My excitement at seeing all of these sort-of-familiar species may seem
odd, but their friendly faces provide stabilizing anchors as I navigate new
trails and recover from driving new freeways. Plus, when viewed from a certain
angle, they are thrilling testaments to the steady march of evolution,
adaptation, and the connectedness of life. It’s no accident that they look
alike, and there are probably good reasons for them to be slightly different.
One scenic pullout along the Chuckanut Drive seemed especially
promising, with dirt paths disappearing over the steep bank. A young man with a
dog on a leash bounded up out of the woods, exuberant about the beautiful,
sunny weather. “Where does this trail go?” I asked. “To the beach!” he
responded, so I set out through the forest in the direction he’d come from.
Waves push an odd collection of things up on shore as the tide goes in and out. In the wrack line, scavengers of all kinds can find crabs, algae, shells, and more. |
The trail soon became a bit of a bushwhack among lush thickets of sword
fern and the holly-like leaves of Oregon grape. Finally, through the cedar
boughs, I spotted the ocean. From deep shade I entered bright sun on a stretch
of beach intersected by toes of bedrock and strewn with giant boulders. After
taking in the view of misty islands and blue waves, a sliver of bright purple
shell in the wrack line caught my eye. The little ridge of debris pushed up by
waves is an important resource for scavengers, and I scanned it for interesting
bits, too. The bright reddish-purple shell of a shore crab contrasted
brilliantly with a heap of vivid green seaweed. It wasn’t food for my belly,
but nourishment for my eyes.
Waves push an odd collection of things up on shore as the tide goes in and out. In the wrack line, scavengers of all kinds can find crabs, algae, shells, and more. |
Soon I saw an odd pattern of sunken circles in the sand. Puzzling for a
second, a half-formed thought nudged me to look around. Anemones! Of
course! A flood of memories from
teaching at an outdoor school in California washed over me. I’d stumbled on
tidepools. This zone of constant flux is no day at the beach for the critters
who must adapt to the see-saw of wet-dry, dark-light, warm-cold, and more or
less saline conditions. Those who have adapted to this environment are amazing.

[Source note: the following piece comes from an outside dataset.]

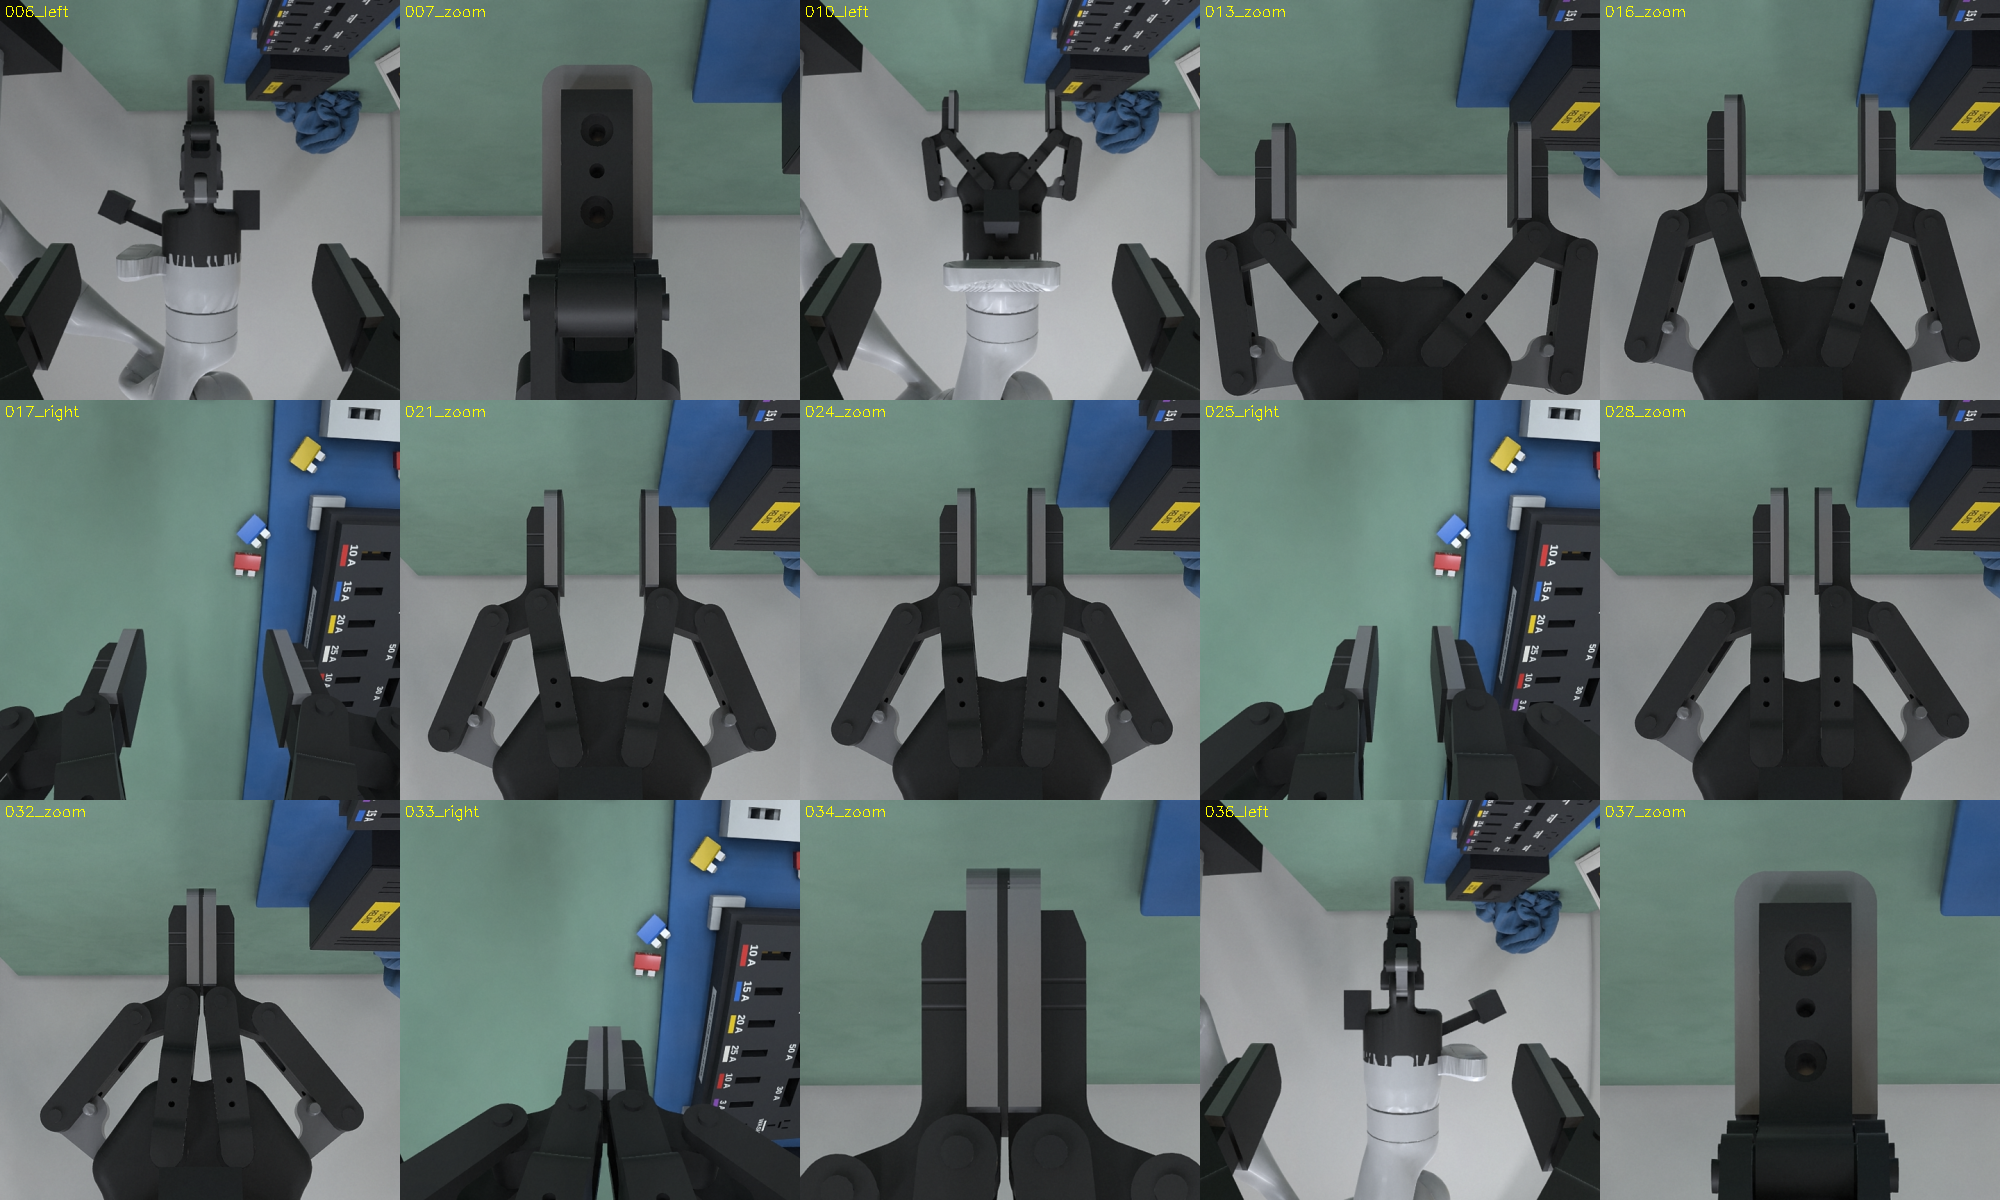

Aggregating anemones host green algae on their bodies. Pink tentacles are a threat to small critters swimming or scuttling by. |
The exposed anemones had pulled their tentacles in and covered
themselves with sand and shells to help prevent desiccation. Higher up, in a
bowl in one of the rocks, I found a true tidepool bustling with waving anemones
and other life.
From my perch above, I watched as an entire colony of fingertip-sized
acorn barnacles licked the water in unison. Not tongues, but feathery legs ducked
in and out of shells to sweep the mini currents for plankton and detritus.
These acorn barnacles and snail are closed up tight against the drying sun. When the tide returns, the barnacles sweep feathery feet through the current to gather bits and pieces of food. |
In the aquatic jungle, bushes of algae rustled with the action of crabs.
Small snails crept over every surface. . . but not all of them were truly
snails. After watching for several minutes I couldn’t resist. Scooping gently,
I captured one of the dark, twisted shells in the palm of my hand. After just a
second of hesitation, the cream and tan-striped legs and black-tipped eyestalks
of a tiny hermit crab emerged. He righted himself, scuttled sideways, rolled
again, and got back up. With soft, twisted bodies, hermit crabs need the
protection of a borrowed shell to survive.
Hermit crabs have soft, twisted bodies that require the protection of a borrowed shell. |
The tide was returning by then, creeping up over the beds of anemones
and pushing the wrack line higher. I giggled at the clown in my hand before
putting him back and scrambling up to the forest. This juxtaposition of
semi-familiar and completely peculiar is what makes travel so fun. Next stop: ALASKA!
Emily is on her way to Alaska
for the summer! Follow the journey in this column, and at her blog: http://cablemuseum.org/connect/.
For 50 years, the Cable Natural History Museum has served to connect
you to the Northwoods. Come visit us in Cable, WI! Our new exhibit: “Bee
Amazed!” is open.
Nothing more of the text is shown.